Community-based watershed planning
Subwatersheds where Le Sueur River Watershed Network members are carrying out the 7 Recommendations for cleaner water and river health.
Le Sueur River - Mankato / River Park Drive
Near the outlet of the Le Sueur River Watershed in Mankato, homeowners and farmers are experiencing rapid loss of their land and several feet of mucky sediment settling out on their property. Homeowners in Mankato Township, Don & Becky Waskosky are organizing their neighbors and downstreamers from the Le Sueur River to encourage local policymakers, staff and citizens to make water storage a priority and protect our land resources by stabilizing river flows throughout the watershed.
Overview of challenges in the Le Sueur River Watershed and impacts to downstreamers, from the perspective of local residents Don & Becky Waskosky, Le Sueur River Watershed Network Steering Committee members and Brooke Hacker, Minnesota Department of Natural Resources.
Joint County Ditch #6 & Waseca County Ditch #47
The City of New Richland in Waseca County is where the confluence of two public drainage systems is located and results in flooding throughout the town and surrounding area. In 2010 and 2016, the watershed experienced a 100-year precipitation event, which each year has a 1% likelihood of taking place. Then, 2015 3 inches of rainfall fell in 3 hours, a 10-year rain event. The greater occurrence of severe storms in the area has resulted in damage to the community and economic pressure on citizens to repair infrastructure that is continually being damaged. County and City staff are working Le Sueur River Watershed Network to keep the conversation about temporary water storage solutions at the forefront of residents' minds while adapting long-term mitigation plans.
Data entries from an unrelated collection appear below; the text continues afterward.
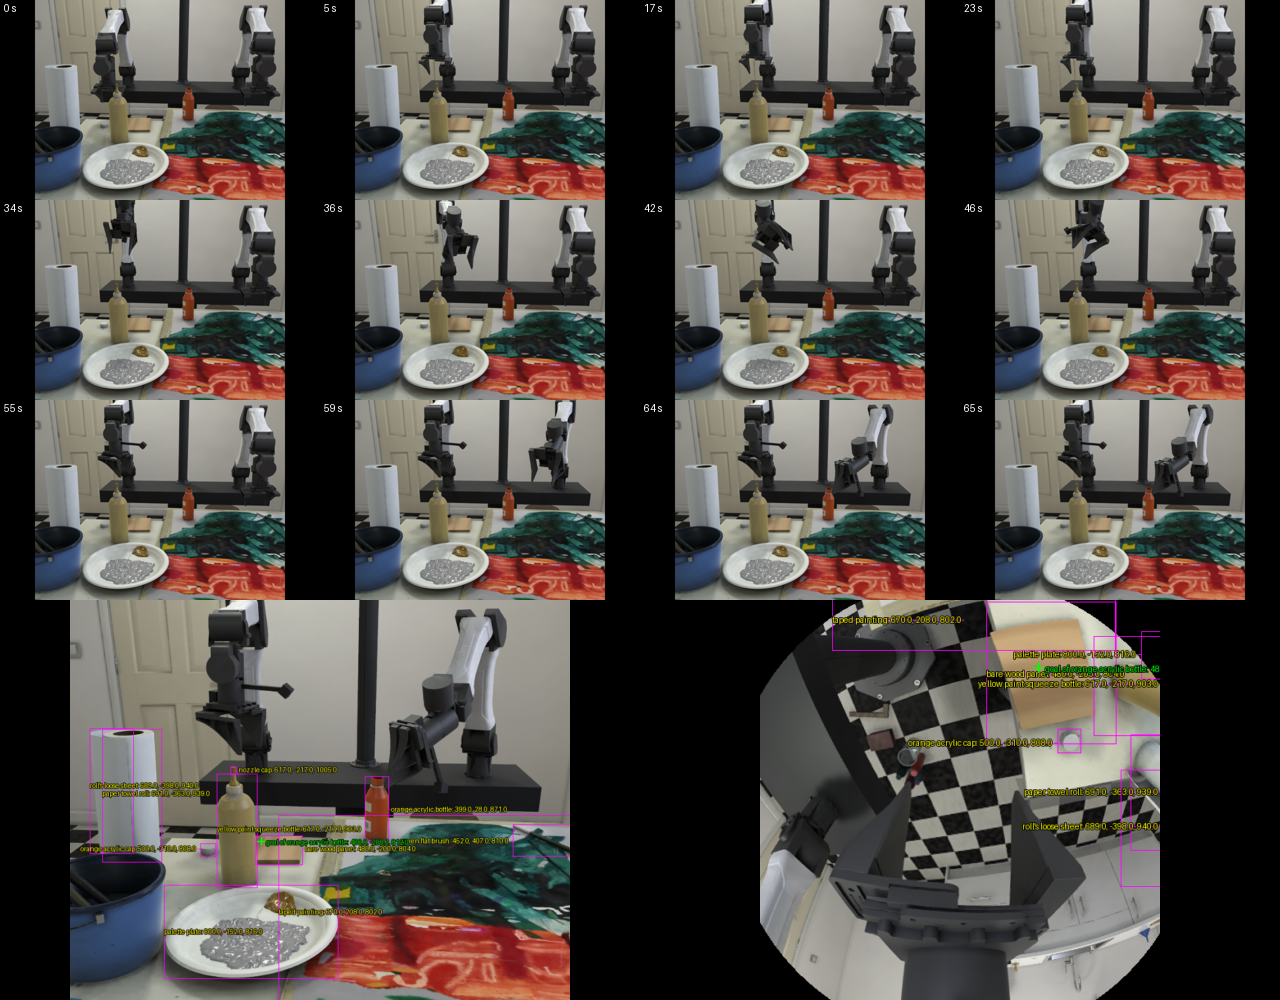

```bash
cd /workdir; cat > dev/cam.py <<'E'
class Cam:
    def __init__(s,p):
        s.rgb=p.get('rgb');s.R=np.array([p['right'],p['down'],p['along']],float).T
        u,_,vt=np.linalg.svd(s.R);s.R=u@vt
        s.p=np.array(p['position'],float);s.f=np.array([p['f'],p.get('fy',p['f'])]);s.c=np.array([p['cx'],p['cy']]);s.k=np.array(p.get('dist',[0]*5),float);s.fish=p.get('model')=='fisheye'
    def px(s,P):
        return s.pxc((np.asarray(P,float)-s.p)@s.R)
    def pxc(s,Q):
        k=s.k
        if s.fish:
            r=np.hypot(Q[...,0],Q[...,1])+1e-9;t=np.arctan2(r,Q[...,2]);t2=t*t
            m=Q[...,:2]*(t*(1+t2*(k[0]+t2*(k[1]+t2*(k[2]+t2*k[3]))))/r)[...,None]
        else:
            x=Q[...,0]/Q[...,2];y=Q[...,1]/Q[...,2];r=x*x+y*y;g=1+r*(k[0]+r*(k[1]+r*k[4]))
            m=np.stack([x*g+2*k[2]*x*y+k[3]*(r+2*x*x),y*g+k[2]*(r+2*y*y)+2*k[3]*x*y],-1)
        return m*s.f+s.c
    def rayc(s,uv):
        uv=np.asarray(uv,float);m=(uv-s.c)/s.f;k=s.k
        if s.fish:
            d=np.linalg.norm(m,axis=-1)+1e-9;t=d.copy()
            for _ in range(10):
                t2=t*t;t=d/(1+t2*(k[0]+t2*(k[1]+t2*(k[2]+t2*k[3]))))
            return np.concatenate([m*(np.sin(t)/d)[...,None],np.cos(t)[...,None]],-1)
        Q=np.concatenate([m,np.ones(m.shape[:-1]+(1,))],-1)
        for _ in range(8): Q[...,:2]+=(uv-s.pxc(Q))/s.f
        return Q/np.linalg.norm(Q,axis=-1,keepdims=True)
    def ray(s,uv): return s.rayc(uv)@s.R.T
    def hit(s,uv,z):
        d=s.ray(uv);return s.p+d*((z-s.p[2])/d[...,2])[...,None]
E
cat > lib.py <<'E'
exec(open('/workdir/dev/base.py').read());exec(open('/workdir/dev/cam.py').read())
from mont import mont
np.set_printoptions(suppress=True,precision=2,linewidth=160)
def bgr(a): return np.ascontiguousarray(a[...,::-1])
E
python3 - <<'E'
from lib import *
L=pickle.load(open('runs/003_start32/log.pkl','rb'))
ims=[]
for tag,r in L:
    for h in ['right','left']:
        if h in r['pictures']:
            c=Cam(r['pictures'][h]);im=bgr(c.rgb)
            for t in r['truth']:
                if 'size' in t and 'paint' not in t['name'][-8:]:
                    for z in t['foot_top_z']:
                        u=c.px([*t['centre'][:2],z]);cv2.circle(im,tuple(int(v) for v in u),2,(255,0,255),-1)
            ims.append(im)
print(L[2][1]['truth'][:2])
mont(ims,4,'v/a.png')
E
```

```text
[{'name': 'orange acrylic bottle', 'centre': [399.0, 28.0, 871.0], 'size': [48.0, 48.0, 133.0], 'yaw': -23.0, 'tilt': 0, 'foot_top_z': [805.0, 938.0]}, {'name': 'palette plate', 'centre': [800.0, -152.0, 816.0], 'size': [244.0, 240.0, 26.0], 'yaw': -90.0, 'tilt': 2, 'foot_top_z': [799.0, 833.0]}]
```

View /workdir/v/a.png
To follow thier progress click here: JC#6 & CD#47 subwatersheds
Freeborn Lake - Headwaters of Cobb River
Freeborn Lake is a large, shallow lake in Freeborn County, adjacent to the City of Freeborn. The lake is in the headwaters of the Cobb River Watershed. The lake covers 2,222 acres, and currently sees limited recreational use and has low water clairty and minimal aquatic vegetation. In 2015, Freeborn County Transportation Department, Minnesota Department of Natural Resources (MNDNR) and Ducks Unlimited started the conversation to implement a Lake Reclamation Project and update dam infrastructure. The Le Sueur RIver Watershed Network provided technical assistance in preparing maps for the lake management plan and continuing to work with watershed residents to work on upland projects providing benefit to the lake and downstreamers along the Cobb River.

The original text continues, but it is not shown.